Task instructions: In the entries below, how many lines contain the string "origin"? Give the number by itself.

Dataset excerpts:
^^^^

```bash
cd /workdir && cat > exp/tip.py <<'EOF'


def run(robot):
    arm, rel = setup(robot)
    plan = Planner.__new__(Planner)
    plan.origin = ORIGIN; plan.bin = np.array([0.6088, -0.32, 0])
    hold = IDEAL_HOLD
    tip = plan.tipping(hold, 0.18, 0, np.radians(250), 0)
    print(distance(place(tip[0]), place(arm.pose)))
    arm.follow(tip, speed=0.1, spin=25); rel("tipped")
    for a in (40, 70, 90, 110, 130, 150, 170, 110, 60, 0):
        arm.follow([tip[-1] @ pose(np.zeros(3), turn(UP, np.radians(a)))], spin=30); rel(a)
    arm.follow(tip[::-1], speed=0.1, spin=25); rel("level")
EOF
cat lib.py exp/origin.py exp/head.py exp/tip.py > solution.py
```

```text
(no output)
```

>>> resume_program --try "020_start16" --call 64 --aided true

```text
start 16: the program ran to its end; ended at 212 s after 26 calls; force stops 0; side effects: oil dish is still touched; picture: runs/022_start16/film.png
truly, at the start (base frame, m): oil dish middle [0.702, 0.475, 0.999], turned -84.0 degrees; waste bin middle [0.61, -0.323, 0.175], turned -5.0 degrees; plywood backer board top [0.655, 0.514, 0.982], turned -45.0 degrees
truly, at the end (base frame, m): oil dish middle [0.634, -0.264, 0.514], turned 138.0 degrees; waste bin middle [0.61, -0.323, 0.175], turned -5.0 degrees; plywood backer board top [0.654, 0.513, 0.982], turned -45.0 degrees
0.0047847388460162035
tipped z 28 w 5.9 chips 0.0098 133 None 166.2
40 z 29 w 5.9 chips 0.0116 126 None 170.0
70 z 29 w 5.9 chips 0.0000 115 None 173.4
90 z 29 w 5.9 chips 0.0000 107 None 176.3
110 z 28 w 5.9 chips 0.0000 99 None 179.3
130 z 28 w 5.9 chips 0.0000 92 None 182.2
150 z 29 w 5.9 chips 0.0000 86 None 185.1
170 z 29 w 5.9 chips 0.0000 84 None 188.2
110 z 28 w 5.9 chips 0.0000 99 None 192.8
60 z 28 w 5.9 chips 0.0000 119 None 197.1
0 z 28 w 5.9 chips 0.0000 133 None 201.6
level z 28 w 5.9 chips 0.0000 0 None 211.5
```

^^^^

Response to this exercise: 2